In my small room off the road of Gestow village, I am watching a snippets of TV news and scenes from Afghanistan; images of civilians in desperate panic and flight. With jolts, my mind plays scenes from the past to another time in history where despair and desperation was the vocabulary of the moments at Garissa in 1980. It was during the dreadful despotic rule of Arap Moi. Most alive now would remember this Garissa killing as a “The Garissa massacre” or more popularly Garissa Gubay or as others would remember the day as the Black Sunday.
Visiting the city for the first time since to reconstruct my old steps more than four decades ago gave me both a mixed feeling of sadness and excitement. I was one of the victims of the vicious terror night of Garissa Gubay. The occasion gave way to a rustic sense of deja-vu. But beyond the pale of the old time, a fine streak of hope fills my heart for the first time.
The city seems to have moved from the rungs of ashes to a city now posed for the pinnaces. In 1980, Garissa place was a small hamlet village-like with mud-wattle temporary and semi-permanent building and plots fenced with dried thorny acacia and with just few permanent structures but mostly in the peripheral villages, predominantly Somali huts reigned. The famous joints of all at the time was Garissa Yarrey or small Garissa. The sparse streets of Garissa Yarey, that I knew then was now clogged with a street hawkers, patrons and beauty parlors and eagle-eyed hawkers making brisk business, as bike-riders and boda-bboda’s with no sense of respect to traffic rules and masses milling the streets jostling for space filled the places.
Now with prosperity filling the pockets of the people at least for the middle and upper class of Garissa, dalliance with cars, some vastly expensive was welcoming.
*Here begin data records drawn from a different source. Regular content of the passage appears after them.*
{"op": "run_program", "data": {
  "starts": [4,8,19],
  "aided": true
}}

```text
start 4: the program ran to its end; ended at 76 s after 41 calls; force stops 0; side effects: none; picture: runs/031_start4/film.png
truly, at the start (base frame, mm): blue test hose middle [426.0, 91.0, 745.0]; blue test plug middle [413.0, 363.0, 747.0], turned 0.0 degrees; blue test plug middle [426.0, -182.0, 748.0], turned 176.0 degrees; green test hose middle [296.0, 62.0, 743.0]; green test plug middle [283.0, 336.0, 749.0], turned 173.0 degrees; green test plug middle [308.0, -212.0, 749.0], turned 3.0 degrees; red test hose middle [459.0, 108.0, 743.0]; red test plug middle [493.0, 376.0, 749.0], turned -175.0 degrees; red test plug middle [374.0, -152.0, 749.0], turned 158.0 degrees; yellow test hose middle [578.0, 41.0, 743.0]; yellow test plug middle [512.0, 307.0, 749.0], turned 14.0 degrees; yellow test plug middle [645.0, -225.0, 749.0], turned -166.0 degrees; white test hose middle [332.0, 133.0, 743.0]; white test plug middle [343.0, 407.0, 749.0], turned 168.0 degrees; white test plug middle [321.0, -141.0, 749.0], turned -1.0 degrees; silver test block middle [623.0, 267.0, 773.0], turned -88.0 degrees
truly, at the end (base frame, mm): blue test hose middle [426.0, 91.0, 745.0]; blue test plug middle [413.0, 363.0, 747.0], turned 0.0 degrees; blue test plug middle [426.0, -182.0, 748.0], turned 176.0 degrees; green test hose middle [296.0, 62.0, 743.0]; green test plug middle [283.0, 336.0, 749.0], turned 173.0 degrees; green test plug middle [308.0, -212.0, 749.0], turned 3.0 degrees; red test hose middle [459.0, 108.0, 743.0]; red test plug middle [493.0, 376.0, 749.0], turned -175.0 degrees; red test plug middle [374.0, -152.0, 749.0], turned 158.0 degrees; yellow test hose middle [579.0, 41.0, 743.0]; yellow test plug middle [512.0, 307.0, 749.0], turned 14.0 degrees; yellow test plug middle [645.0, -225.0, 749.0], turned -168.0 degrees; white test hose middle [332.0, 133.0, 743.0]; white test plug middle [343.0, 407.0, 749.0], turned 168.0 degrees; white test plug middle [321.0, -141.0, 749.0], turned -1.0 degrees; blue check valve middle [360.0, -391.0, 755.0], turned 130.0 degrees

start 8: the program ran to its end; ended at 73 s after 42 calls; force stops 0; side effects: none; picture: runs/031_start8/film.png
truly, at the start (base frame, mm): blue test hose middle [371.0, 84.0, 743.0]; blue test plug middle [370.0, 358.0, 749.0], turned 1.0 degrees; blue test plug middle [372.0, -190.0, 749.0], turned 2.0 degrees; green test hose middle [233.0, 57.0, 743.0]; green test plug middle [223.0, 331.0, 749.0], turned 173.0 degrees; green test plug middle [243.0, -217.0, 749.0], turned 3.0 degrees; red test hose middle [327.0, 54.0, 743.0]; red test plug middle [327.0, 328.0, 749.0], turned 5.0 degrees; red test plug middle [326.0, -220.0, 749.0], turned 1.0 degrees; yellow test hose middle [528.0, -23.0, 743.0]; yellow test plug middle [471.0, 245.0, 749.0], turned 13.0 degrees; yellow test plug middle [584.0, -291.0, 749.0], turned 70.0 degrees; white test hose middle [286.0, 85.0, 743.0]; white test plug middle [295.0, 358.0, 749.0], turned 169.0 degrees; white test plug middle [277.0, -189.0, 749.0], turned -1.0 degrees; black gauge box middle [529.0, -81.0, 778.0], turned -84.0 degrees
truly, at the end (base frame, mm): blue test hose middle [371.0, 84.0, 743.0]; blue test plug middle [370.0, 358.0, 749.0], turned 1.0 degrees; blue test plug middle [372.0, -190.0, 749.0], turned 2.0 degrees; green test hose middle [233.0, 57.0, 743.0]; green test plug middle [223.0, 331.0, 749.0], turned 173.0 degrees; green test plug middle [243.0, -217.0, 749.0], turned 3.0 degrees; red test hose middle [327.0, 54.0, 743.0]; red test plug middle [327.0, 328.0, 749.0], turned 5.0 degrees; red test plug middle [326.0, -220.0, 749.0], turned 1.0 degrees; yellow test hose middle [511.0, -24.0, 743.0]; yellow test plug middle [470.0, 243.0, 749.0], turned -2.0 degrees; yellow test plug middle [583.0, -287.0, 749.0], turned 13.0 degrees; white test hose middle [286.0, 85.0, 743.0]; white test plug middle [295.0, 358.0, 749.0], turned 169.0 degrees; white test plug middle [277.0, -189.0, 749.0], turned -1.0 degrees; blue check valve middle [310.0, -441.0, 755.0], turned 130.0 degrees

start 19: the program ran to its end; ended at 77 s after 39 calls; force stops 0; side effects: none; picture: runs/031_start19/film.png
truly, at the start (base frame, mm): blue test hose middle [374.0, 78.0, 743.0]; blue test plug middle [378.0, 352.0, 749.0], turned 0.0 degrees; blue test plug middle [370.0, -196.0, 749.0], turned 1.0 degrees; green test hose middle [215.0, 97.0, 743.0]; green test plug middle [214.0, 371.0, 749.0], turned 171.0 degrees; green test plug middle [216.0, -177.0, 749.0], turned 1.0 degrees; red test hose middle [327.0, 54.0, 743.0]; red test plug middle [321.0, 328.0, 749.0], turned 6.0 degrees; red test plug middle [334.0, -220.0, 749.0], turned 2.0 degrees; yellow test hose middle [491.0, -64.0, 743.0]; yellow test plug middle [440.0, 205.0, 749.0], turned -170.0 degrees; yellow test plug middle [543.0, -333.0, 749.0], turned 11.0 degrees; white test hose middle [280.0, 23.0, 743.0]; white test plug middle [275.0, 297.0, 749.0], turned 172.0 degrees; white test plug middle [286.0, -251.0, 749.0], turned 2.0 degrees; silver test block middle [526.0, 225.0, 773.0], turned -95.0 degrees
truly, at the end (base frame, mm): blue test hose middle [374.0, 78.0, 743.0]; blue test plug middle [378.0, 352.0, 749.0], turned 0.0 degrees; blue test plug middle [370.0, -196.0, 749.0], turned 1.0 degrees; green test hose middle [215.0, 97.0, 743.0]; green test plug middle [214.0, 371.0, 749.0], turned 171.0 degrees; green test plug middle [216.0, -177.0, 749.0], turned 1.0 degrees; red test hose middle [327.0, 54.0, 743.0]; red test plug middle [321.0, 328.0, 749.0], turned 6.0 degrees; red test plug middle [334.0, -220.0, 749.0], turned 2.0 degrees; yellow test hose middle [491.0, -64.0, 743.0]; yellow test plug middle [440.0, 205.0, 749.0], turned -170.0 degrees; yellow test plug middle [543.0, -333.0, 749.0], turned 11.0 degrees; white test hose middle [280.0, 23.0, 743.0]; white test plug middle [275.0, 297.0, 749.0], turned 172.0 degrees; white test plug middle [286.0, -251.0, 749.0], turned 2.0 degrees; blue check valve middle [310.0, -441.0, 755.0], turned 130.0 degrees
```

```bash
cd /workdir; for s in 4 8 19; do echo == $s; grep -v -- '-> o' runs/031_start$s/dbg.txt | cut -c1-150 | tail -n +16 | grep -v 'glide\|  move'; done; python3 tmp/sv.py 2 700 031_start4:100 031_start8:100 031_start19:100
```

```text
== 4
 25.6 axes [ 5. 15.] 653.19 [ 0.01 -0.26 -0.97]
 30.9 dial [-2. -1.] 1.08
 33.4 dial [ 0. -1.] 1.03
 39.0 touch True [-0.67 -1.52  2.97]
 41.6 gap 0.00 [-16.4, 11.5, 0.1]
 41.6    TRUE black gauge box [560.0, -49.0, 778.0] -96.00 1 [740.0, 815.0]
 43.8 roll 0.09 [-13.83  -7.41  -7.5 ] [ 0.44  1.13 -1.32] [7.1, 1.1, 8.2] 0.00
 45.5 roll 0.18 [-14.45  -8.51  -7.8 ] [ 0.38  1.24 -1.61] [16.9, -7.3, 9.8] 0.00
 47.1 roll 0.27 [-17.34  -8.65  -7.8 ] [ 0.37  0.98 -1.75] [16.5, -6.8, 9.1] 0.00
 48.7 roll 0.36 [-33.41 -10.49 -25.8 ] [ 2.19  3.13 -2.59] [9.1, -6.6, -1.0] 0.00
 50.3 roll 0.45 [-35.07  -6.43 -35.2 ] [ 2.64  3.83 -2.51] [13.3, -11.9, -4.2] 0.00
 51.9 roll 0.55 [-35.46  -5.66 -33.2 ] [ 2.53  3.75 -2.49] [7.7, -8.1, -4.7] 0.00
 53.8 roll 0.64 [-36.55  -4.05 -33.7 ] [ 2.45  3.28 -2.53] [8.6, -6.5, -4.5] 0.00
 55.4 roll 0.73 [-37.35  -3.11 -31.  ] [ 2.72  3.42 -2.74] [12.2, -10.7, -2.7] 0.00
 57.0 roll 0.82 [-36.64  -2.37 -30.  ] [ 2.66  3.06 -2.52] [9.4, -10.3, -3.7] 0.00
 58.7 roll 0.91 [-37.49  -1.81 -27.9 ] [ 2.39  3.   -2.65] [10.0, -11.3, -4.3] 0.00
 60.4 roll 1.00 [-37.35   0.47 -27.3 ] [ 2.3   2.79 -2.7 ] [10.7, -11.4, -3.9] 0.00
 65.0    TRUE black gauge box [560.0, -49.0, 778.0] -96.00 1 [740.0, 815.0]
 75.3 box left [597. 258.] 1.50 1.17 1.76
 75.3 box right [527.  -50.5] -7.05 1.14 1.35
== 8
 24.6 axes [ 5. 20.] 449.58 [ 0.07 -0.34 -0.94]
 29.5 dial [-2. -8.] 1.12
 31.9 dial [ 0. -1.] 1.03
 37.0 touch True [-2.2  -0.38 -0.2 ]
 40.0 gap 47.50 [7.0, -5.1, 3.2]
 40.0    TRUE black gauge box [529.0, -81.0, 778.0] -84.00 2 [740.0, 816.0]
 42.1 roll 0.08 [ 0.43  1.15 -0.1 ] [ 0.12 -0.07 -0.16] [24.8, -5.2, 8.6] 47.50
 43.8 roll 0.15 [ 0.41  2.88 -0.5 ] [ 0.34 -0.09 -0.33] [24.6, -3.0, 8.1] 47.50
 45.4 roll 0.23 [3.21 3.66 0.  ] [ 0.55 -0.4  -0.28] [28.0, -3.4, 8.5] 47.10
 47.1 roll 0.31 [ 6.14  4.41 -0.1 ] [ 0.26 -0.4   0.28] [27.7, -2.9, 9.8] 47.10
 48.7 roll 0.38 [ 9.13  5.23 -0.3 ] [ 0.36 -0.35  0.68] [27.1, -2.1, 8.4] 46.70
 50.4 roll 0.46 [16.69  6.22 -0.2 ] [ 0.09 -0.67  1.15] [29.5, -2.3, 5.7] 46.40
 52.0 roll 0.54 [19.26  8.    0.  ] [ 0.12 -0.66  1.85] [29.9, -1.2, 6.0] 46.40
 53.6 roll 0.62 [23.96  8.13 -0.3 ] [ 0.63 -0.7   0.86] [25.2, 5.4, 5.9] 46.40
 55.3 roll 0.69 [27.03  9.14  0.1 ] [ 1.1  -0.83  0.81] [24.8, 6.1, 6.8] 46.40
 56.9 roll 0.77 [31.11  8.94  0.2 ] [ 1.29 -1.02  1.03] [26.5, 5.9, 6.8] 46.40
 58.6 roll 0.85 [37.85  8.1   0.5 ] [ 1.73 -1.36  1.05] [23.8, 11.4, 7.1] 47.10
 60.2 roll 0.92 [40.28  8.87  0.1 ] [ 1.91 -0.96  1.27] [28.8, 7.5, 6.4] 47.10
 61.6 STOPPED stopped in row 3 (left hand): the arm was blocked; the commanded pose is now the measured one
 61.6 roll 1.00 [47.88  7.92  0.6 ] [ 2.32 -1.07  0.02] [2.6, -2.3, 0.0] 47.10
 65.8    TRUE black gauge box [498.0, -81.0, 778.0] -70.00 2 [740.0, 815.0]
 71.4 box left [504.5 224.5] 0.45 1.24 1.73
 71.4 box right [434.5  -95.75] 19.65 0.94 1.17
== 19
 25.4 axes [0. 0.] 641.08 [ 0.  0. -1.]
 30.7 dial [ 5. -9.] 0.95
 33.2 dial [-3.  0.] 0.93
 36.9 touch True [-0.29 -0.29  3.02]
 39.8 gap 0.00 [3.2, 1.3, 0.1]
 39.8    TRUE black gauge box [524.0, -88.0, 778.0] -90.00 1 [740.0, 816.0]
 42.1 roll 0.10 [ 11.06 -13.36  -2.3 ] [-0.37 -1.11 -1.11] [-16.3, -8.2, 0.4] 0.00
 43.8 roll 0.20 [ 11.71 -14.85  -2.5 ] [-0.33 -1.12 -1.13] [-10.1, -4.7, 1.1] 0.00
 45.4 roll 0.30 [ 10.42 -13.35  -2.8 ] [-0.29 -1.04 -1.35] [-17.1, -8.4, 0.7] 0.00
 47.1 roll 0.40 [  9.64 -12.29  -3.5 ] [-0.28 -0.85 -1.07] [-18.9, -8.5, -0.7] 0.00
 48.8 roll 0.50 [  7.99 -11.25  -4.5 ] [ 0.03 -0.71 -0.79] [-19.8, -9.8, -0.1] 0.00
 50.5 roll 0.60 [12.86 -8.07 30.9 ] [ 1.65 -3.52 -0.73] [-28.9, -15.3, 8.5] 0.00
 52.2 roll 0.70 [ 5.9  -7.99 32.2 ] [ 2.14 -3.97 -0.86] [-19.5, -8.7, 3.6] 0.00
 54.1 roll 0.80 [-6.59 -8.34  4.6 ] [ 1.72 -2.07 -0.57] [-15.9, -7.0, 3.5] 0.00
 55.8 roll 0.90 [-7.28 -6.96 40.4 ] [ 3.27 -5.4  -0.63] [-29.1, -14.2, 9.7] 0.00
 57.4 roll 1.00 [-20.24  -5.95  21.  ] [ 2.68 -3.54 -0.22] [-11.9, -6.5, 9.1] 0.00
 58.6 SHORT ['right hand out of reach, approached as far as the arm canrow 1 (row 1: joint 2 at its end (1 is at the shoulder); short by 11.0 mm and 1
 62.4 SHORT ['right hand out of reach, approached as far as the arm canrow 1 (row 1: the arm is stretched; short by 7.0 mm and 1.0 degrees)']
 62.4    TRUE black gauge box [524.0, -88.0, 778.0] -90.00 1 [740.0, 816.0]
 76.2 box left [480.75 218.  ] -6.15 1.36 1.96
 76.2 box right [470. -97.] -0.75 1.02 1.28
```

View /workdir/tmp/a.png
But the most unwelcoming were few motorist and cars barricading your way with no undue regards to traffic rules and the poor begging in the streets. Annoying we’re cars stopping in the middle of the road with driver stopping to greet, converse or exchange phone numbers.
Visiting the spot, Garissa primary school where I, and my people (the people of Garissa) were held, starved and tortured for nights and day on end was gut-wrenching. Reeling my memory to this day, Garissa Gubay gives me goosebumps. On this day, Saturday, in 1980, It was a warm evening, the sun had set and the evening was forming, when Garissa Gubay took place. It was the last peaceful Garissa I knew then but forty-one years later, I am back enjoying another Garissa on another Saturday around the same time 8.00pm on August evening in 2021: and a new Garissa that is posed for the pinnacles at peace with itself, developed and prosperous where the sky is the limit. With modern high class Lantern Resort, Nile Palace and Hulugo’s among the many other bounties, and beauty.
Long-live Garissa and the resilient beautiful people of Garissa.